The “mission” is now floundering around trying to figure out a way to make something happen, by continuing to use inadequate means to end the war. That is another feature of the oxymoronic quality of “partial military engagement.” You would think that fighting wars half-assed was something we would stop doing after Vietnam.
General Stuck
@Corner Stone:
Gawd, you are dumb
Brachiator
@Martin:
I’m not sure what the point of this would be. Wouldn’t full-metal isolationism mean something like this: withdrawal from the UN and all other international bodies. Withdrawal from all foreign bases and ports. Withdrawal from the international arms markets.
The US often tries to make arms sales contingent recognition of US interests. Advisors end up being part of the deal. Do you really see a viable form of isolationism being tied to a “we sell you arms, no questions asked” policy?
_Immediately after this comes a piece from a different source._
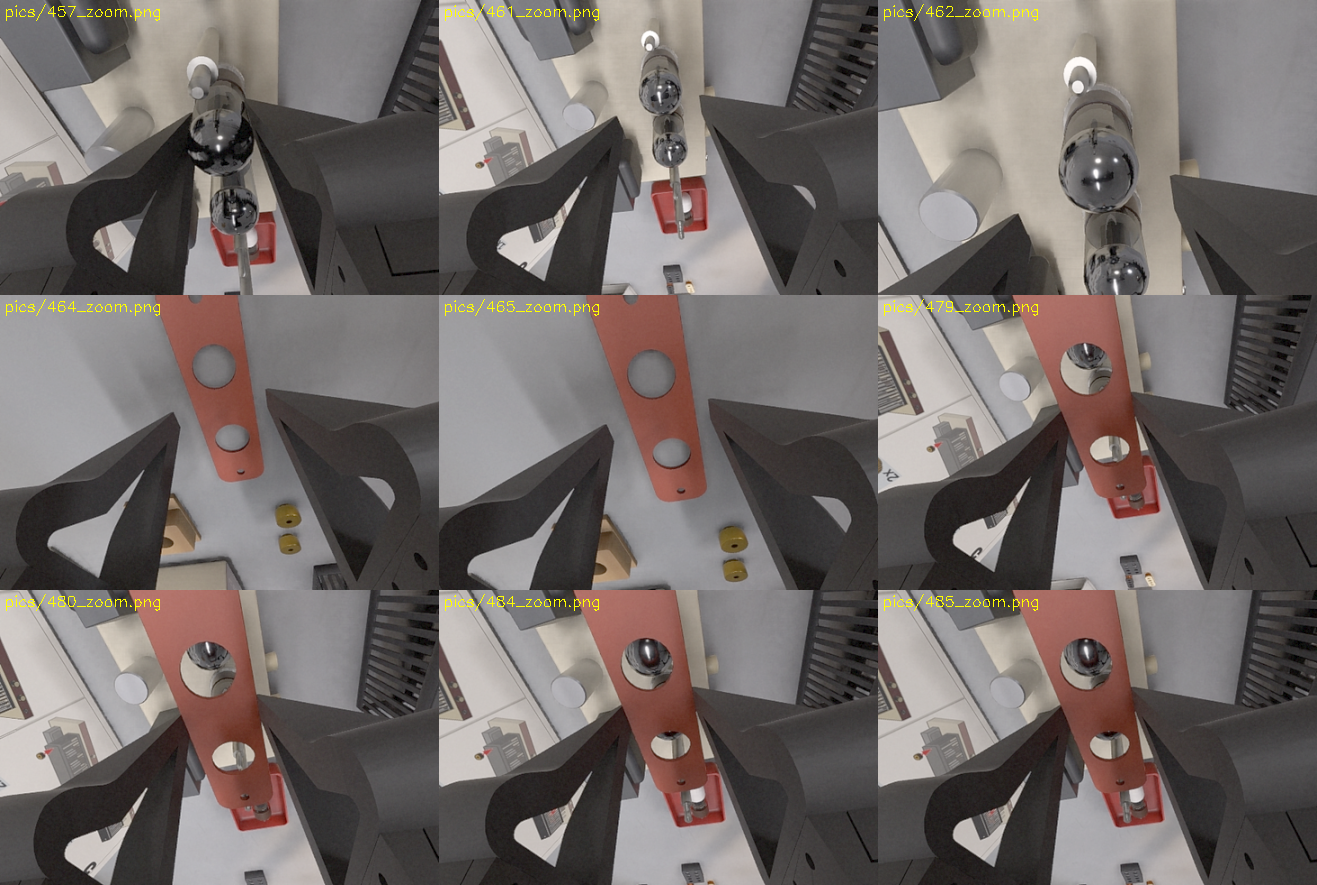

Of course, on the other hand, the military industrial complex is mighty hard to maintain if you only produce weapons for domestic use.
General Stuck
@ActuallyGeneral:
Oh please, not with this nonsense again. I am talking about an actual contingent of ground combat troops to escalate to a ground war in Libya. I hope this clears up what I mean. Not CIA or Special Forces doing things to coordinate the air strikes.
Corner Stone
@General Stuck:
No doubt. You’re talking about the 10th Mountain and KBR installing KFCs in Libya before you’ll consider recanting.
General Stuck
@Corner Stone:
Gawd, you are dumb
edit – or more likely just basically dishonest
slightly_peeved
@RP:
This. From the article:
NATO is escalating while the US is de-escalating. Claiming ‘I was right’ without addressing this major hole in your assumptions is goalpost-shifting.
Corner Stone
@General Stuck: Kid, we all know the truth. You will pretzel yourself into all kinds of rhetorical knots when the time comes.
You’re an Obama fluffer. That’s just what it is.
General Stuck
@Corner Stone:
You got homophobic oral fixations son, talk to the doctor about it, nothing we can do from here.
DPirate
lol Norway’s munitions are just filled with Nobel Peace Prize medals. One per combatant – please, no pushing.
Prasad
NATO forces should target Libyan forces not Libyans so finally Libyan forces will defeat they do not target their people.
DPirate
@Prasad: There just aren’t enough Libyan forces to use up our munition stockpiles on. Can’t be helped. Sorry, Libya.